Cash Position: Aptevo had cash and cash equivalents as of March 31, 2021 totaling $58.8 million, including restricted cash of $1.3 million. The restricted cash is expected to be released over the next twelve months.

Royalty Revenue: Royalty revenue was $2.4 million for the three months ended March 31, 2021, related to the royalty from Pfizer on global net sales of RUXIENCE, a biosimilar to the drug RITUXAN, launched by Pfizer in early 2020. RUXIENCE is a trademark of Pfizer; RITUXAN is a trademark of Biogen. Due to our continuing involvement under the Definitive Agreement originally between Trubion and Wyeth, we continue to recognize royalty revenue on net sales of RUXIENCE and record the royalty payments to HCR as a reduction of the liability when paid. As such payments are made to HCR, the balance of the liability will be effectively repaid over the life of the Royalty Purchase Agreement.
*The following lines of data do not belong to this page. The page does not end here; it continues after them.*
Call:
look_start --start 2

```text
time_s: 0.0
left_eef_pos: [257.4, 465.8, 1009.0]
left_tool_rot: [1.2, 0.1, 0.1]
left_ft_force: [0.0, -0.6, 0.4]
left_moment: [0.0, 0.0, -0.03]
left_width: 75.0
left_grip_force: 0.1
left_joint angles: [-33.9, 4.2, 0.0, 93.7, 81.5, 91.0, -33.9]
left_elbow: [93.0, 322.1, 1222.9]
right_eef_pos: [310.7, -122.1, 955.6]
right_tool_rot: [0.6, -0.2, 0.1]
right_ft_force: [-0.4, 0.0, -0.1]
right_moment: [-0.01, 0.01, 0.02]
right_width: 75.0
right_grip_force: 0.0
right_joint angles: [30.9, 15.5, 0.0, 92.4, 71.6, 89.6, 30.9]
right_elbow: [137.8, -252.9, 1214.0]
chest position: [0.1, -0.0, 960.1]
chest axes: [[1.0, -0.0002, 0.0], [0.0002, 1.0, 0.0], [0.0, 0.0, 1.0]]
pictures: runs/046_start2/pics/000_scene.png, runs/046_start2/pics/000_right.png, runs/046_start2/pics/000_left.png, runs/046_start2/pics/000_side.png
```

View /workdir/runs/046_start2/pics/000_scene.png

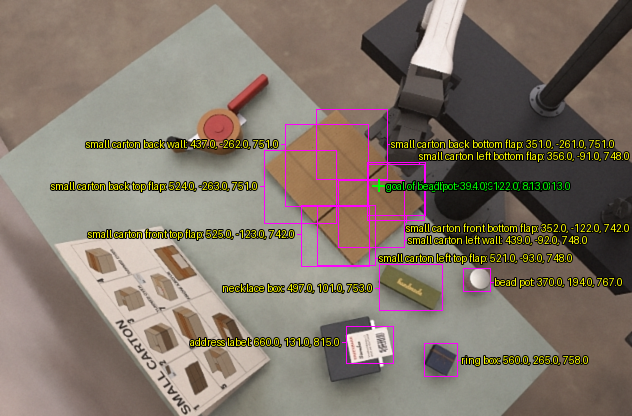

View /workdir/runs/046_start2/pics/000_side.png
Research and Development Expenses: Research and development expenses increased to $5.4 million for the three months ended March 31, 2021 from $4.0 million for the three months ended March 31, 2020 as we continue to invest in the APVO436 clinical trial and our preclinical candidates, including ALG.APV-527, APVO603 and APVO442.
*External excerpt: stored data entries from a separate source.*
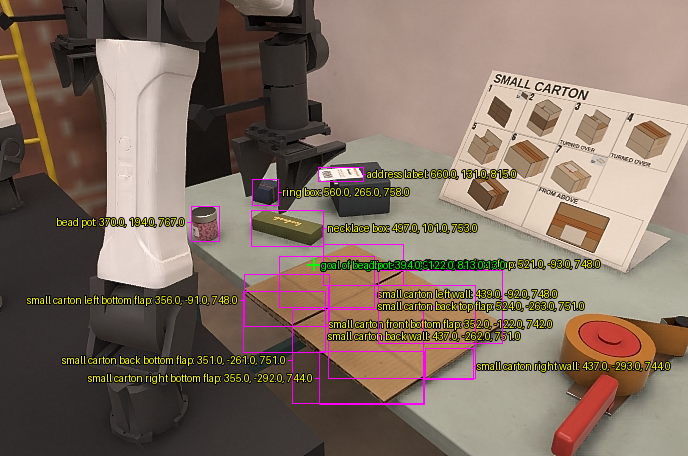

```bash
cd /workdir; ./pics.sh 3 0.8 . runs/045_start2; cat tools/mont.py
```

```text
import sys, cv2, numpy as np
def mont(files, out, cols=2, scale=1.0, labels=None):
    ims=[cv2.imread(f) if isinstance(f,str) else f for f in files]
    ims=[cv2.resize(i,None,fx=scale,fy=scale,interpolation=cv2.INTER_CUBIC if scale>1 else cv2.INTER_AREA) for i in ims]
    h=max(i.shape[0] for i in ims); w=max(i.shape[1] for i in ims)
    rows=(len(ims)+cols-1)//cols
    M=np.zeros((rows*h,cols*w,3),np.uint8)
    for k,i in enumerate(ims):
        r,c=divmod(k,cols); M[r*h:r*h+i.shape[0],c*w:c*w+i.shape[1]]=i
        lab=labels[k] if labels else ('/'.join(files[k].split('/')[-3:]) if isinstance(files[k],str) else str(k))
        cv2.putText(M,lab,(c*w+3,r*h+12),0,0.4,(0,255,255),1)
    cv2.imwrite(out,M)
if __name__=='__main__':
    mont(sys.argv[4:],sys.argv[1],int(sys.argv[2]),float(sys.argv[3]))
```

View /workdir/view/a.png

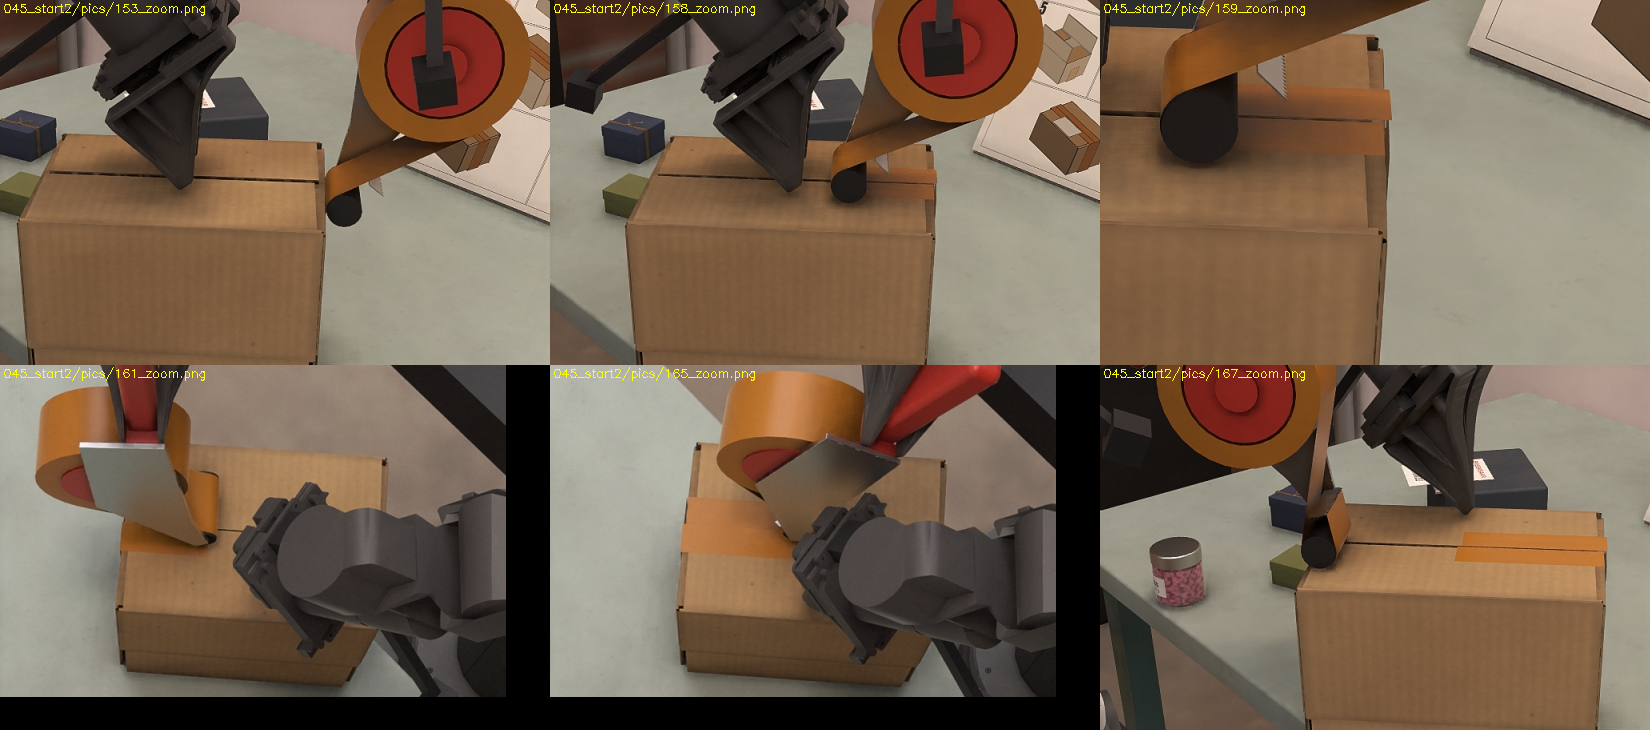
General and Administrative Expenses: For the three months ended March 31, 2021, general and administrative expenses increased to $3.9 million from $3.6 million for March 31, 2020, with higher costs for professional services.

Other Expense, Net: Other expense, net consists primarily of interest on debt and costs related to debt extinguishment. Other expense, net was $0.8 million for the three months ended March 31, 2021 and $2.4 million for the three months ended March 31, 2020. A slight increase in interest expense this quarter was offset by a significant decrease due to a loss on extinguishment of debt of $2.1 million recognized in the first quarter of 2020 when we repaid our previous loan to MidCap Financial using the proceeds from the sale of Aptevo BioTherapeutics LLC.

Discontinued Operations: Income from discontinued operations was $0.4 million for the three months ended March 31, 2021 and $12.9 million for the three months ended March 31, 2020. For the three months ended March 31, 2021, we collected a deferred payment of $0.2 million from Medexus related to fourth quarter 2020 IXINITY sales and $0.2 million from the Saol Therapeutics, related to the 2017 sale of the Hyperimmune Business to them. For the three months ended March 31, 2020, we recognized net income from discontinued operations totaling $12.9 million. This included the gain on the sale of Aptevo BioTherapeutics LLC of $14.3 million and net operating losses from Aptevo BioTherapeutics LLC of $1.6 million related to the period prior to the sale on February 28, 2020.

Net Income (Loss): Aptevo’s net loss for the three-month period ended March 31, 2021 was $(7.3) million or $(1.64) per share, as compared to a net income of $2.9 million or $0.89 per share for the corresponding period in 2019. Our net loss from continuing operations for the first quarter of 2021 was $(7.6) million compared to $(10.0) million in the first quarter of 2020.

Liability Related to Sale of Future Royalties: We treat the Royalty Purchase Agreement with HCR as a debt financing, amortized under the effective interest rate method over the estimated life of the related expected royalty stream. The liabilities related to sale of future royalties and the debt amortization are based on our current estimates of future royalties expected to be paid over the life of the arrangement. We will periodically assess the expected royalty payments using projections from external sources. To the extent our estimates of future royalty payments are greater or less than previous estimates or the estimated timing of such payments is materially different than previous estimates, we will adjust the effective interest rate and recognize related non-cash interest expense on a prospective basis. We are not obligated to repay the proceeds received under the Royalty Purchase Agreement with HCR.